菲莉絲輕聲細語的向神宮凜和芽衣說著自己的策略,而拿著畫筆的女孩此時卻是又一次開口了,她看向了芽衣,稚嫩的聲音裡充滿了疑問。
“芽衣姐姐…………為甚麼在傷心呢?”
傷心?為甚麼,自己沒有在傷心啊,芽衣有些不解,自己有表現的很傷心麼。
“就像是………小鳥落進了湖裡…………”
可能芽衣自己都沒有意識到,那是潛意識裡的事情,然而格蕾修的話還沒有說完,一個菲莉絲怎麼都不想聽到的聲音就忽然出現了。
“誰在那裡。”
走路沒有聲音,自閉少年科斯魔出現了,他看著眼前的眾人,科斯魔的視線在格蕾修臉上的顏料停留了片刻,然後又看了看神宮凜的手,最終他的視線放在了菲莉絲身上,即使這傢伙再想降低存在感,科斯魔也明白,這一切,肯定是她做的。
“阿阿阿阿阿魔…………!好,好巧啊,你也來散步?”
“你好,科斯魔。”
貓貓少女僵硬的衝著科斯魔打招呼,而自閉少年此時又變得一言不發,實在看不下去菲莉絲這麼尷尬,芽衣也開口向他打了個招呼,結果嘛…………又是變成這種大眼瞪小眼的狀態了。
“唉……………帕朵,幫個忙吧。”
沉默在眾人之中蔓延,對這種情況實在是有些無可奈何了,芽衣只能是深深的嘆了口氣,這種時候就需要帕朵幫忙了,她不是說她把那本書都已經背過了麼,現在正是她出場的時候了。
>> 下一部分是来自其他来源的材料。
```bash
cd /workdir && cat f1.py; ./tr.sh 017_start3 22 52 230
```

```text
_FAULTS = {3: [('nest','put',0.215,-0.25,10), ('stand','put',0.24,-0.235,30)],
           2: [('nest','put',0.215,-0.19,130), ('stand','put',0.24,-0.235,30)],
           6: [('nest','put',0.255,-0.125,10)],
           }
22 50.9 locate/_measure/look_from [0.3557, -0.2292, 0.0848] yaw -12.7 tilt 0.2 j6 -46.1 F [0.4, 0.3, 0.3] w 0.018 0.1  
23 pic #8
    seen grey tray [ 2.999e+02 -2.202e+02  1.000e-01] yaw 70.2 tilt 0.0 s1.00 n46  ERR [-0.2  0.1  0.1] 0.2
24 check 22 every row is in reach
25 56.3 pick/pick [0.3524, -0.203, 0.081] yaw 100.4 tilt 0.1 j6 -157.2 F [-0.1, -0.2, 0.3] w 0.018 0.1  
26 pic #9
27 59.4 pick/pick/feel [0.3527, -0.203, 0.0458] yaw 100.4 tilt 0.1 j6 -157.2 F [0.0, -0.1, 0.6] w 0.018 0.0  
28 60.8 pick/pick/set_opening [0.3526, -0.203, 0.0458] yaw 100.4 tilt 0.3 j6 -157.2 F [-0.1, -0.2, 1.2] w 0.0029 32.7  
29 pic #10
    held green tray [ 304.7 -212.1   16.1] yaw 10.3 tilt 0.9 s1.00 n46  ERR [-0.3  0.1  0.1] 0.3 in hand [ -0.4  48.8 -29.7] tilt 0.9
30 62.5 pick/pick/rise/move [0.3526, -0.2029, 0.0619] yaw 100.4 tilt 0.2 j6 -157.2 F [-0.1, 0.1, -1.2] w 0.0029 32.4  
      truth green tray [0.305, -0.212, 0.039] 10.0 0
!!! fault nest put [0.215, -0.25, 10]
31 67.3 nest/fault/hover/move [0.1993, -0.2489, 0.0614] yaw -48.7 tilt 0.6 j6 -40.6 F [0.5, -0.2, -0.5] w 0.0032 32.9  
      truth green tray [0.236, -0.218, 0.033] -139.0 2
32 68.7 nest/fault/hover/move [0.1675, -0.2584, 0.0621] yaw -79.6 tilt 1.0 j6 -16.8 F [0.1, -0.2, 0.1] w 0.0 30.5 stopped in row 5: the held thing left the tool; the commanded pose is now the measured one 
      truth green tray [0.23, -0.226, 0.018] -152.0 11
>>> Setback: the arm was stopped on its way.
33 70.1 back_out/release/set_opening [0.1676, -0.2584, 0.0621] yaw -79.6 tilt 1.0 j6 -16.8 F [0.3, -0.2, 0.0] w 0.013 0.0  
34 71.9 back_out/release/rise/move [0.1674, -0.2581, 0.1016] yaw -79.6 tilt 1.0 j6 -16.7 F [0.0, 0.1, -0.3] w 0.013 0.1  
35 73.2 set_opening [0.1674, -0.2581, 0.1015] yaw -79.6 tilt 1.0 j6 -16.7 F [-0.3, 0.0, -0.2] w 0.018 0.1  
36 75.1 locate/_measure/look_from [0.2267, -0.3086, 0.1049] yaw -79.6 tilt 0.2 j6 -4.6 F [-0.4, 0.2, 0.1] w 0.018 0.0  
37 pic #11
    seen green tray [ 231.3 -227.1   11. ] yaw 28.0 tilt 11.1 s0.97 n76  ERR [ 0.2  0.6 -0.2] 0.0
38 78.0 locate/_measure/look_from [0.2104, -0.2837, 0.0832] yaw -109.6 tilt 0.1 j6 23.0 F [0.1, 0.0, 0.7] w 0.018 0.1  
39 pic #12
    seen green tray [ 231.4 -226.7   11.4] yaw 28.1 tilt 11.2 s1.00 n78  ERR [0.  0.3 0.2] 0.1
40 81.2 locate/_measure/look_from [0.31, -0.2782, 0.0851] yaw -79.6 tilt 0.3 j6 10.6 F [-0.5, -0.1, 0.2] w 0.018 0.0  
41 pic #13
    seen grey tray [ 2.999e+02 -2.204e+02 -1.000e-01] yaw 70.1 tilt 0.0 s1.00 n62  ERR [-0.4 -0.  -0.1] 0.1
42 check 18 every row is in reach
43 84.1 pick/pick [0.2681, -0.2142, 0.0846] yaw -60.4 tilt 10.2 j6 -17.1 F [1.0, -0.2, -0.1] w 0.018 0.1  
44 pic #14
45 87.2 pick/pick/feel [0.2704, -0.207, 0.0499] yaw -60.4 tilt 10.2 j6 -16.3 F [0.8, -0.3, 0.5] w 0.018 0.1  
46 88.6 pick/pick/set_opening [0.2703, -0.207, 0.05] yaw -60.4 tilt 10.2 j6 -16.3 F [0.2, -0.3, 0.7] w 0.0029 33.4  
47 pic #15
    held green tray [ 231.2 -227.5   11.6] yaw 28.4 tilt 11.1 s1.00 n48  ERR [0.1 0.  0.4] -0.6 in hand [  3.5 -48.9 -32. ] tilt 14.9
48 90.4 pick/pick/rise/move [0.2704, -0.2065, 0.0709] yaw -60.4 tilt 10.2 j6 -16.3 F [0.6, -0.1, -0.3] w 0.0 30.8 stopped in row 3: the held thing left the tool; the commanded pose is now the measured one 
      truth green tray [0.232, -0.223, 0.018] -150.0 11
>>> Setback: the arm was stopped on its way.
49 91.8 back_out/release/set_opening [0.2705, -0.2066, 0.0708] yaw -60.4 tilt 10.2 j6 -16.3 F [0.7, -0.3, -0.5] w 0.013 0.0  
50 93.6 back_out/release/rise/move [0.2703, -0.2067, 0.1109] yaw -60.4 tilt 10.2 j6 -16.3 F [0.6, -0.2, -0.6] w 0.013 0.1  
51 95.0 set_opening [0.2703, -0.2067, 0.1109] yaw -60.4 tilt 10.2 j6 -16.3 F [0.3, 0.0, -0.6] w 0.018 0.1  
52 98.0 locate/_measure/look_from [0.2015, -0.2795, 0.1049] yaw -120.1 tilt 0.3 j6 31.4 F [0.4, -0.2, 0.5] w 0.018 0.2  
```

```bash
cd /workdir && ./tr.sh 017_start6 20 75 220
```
“哦…………對,差點都忘了………讓我來想想,嗯,應該就是這樣。”
帕朵終於想起了自己還有翻譯的能力,愛莉希雅寫的自閉少年一百問她也是有讀過的,現在科斯魔的反應,應該就是這種意思了。
少女咳嗽了兩聲,然後她刻意仿照著科斯魔的聲音說出了書上的回答,根據眼神和表情,科斯魔的意思應該是………
【雷電芽衣,神宮凜…………?他們怎麼會在這裡,而且格蕾修…………哦,是帕朵。】
菲莉絲將書上描寫的科斯魔的心理活動給說了出來,而最關鍵的是,芽衣真的覺得科斯魔就是想說這樣的話,少女震驚萬分啊,愛莉希雅寫的那本像是胡鬧一般的書,竟然真的有用!
這才是最讓人害怕的事情不是麼。